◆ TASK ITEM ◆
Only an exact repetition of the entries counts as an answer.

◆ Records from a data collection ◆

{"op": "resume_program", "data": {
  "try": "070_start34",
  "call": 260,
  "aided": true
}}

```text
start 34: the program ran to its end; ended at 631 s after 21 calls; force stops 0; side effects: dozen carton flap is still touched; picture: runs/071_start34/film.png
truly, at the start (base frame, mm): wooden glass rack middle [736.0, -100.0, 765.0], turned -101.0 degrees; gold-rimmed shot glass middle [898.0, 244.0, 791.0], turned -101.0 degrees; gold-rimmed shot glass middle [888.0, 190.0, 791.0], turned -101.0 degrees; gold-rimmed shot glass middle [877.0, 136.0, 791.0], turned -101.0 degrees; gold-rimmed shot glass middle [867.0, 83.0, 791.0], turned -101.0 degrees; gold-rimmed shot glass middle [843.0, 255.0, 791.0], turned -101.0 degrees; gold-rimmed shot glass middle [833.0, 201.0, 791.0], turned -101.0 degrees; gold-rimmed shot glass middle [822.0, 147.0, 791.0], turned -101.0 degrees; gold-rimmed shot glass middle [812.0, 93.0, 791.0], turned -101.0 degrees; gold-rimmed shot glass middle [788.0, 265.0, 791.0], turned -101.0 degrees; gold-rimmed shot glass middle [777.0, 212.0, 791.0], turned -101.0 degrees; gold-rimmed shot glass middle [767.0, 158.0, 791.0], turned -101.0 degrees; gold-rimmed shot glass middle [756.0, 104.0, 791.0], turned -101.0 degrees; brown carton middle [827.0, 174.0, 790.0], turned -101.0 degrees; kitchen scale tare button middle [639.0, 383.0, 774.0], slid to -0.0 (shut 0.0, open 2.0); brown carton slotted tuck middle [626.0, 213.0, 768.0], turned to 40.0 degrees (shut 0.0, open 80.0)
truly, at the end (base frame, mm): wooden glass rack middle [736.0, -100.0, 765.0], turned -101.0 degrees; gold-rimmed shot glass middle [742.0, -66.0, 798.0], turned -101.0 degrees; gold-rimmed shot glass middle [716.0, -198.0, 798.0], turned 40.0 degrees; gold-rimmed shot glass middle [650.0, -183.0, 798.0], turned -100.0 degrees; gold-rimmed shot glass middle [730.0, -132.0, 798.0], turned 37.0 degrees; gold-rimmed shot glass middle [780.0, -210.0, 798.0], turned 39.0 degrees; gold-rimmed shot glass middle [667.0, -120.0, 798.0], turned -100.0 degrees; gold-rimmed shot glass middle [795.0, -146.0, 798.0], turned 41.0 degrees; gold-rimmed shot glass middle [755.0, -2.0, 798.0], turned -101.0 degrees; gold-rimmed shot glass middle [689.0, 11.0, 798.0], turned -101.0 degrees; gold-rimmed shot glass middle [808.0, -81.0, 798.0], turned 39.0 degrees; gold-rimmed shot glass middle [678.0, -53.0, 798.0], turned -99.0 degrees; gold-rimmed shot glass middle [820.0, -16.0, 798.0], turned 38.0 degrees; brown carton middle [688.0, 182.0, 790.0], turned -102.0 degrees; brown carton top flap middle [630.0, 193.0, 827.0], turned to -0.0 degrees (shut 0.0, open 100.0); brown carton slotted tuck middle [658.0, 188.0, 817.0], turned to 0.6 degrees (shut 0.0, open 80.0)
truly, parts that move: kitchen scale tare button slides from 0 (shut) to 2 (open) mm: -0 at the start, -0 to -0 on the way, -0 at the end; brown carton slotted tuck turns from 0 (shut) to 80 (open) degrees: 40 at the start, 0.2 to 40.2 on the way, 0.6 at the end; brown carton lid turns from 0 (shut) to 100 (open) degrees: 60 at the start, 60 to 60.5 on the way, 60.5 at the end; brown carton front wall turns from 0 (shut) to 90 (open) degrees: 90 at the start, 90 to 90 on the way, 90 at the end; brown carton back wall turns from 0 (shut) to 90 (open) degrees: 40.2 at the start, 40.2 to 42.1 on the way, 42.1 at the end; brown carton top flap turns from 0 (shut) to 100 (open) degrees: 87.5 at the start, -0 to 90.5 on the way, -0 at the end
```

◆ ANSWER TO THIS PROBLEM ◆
{"op": "resume_program", "data": {
  "try": "070_start34",
  "call": 260,
  "aided": true
}}

```text
start 34: the program ran to its end; ended at 631 s after 21 calls; force stops 0; side effects: dozen carton flap is still touched; picture: runs/071_start34/film.png
truly, at the start (base frame, mm): wooden glass rack middle [736.0, -100.0, 765.0], turned -101.0 degrees; gold-rimmed shot glass middle [898.0, 244.0, 791.0], turned -101.0 degrees; gold-rimmed shot glass middle [888.0, 190.0, 791.0], turned -101.0 degrees; gold-rimmed shot glass middle [877.0, 136.0, 791.0], turned -101.0 degrees; gold-rimmed shot glass middle [867.0, 83.0, 791.0], turned -101.0 degrees; gold-rimmed shot glass middle [843.0, 255.0, 791.0], turned -101.0 degrees; gold-rimmed shot glass middle [833.0, 201.0, 791.0], turned -101.0 degrees; gold-rimmed shot glass middle [822.0, 147.0, 791.0], turned -101.0 degrees; gold-rimmed shot glass middle [812.0, 93.0, 791.0], turned -101.0 degrees; gold-rimmed shot glass middle [788.0, 265.0, 791.0], turned -101.0 degrees; gold-rimmed shot glass middle [777.0, 212.0, 791.0], turned -101.0 degrees; gold-rimmed shot glass middle [767.0, 158.0, 791.0], turned -101.0 degrees; gold-rimmed shot glass middle [756.0, 104.0, 791.0], turned -101.0 degrees; brown carton middle [827.0, 174.0, 790.0], turned -101.0 degrees; kitchen scale tare button middle [639.0, 383.0, 774.0], slid to -0.0 (shut 0.0, open 2.0); brown carton slotted tuck middle [626.0, 213.0, 768.0], turned to 40.0 degrees (shut 0.0, open 80.0)
truly, at the end (base frame, mm): wooden glass rack middle [736.0, -100.0, 765.0], turned -101.0 degrees; gold-rimmed shot glass middle [742.0, -66.0, 798.0], turned -101.0 degrees; gold-rimmed shot glass middle [716.0, -198.0, 798.0], turned 40.0 degrees; gold-rimmed shot glass middle [650.0, -183.0, 798.0], turned -100.0 degrees; gold-rimmed shot glass middle [730.0, -132.0, 798.0], turned 37.0 degrees; gold-rimmed shot glass middle [780.0, -210.0, 798.0], turned 39.0 degrees; gold-rimmed shot glass middle [667.0, -120.0, 798.0], turned -100.0 degrees; gold-rimmed shot glass middle [795.0, -146.0, 798.0], turned 41.0 degrees; gold-rimmed shot glass middle [755.0, -2.0, 798.0], turned -101.0 degrees; gold-rimmed shot glass middle [689.0, 11.0, 798.0], turned -101.0 degrees; gold-rimmed shot glass middle [808.0, -81.0, 798.0], turned 39.0 degrees; gold-rimmed shot glass middle [678.0, -53.0, 798.0], turned -99.0 degrees; gold-rimmed shot glass middle [820.0, -16.0, 798.0], turned 38.0 degrees; brown carton middle [688.0, 182.0, 790.0], turned -102.0 degrees; brown carton top flap middle [630.0, 193.0, 827.0], turned to -0.0 degrees (shut 0.0, open 100.0); brown carton slotted tuck middle [658.0, 188.0, 817.0], turned to 0.6 degrees (shut 0.0, open 80.0)
truly, parts that move: kitchen scale tare button slides from 0 (shut) to 2 (open) mm: -0 at the start, -0 to -0 on the way, -0 at the end; brown carton slotted tuck turns from 0 (shut) to 80 (open) degrees: 40 at the start, 0.2 to 40.2 on the way, 0.6 at the end; brown carton lid turns from 0 (shut) to 100 (open) degrees: 60 at the start, 60 to 60.5 on the way, 60.5 at the end; brown carton front wall turns from 0 (shut) to 90 (open) degrees: 90 at the start, 90 to 90 on the way, 90 at the end; brown carton back wall turns from 0 (shut) to 90 (open) degrees: 40.2 at the start, 40.2 to 42.1 on the way, 42.1 at the end; brown carton top flap turns from 0 (shut) to 100 (open) degrees: 87.5 at the start, -0 to 90.5 on the way, -0 at the end
```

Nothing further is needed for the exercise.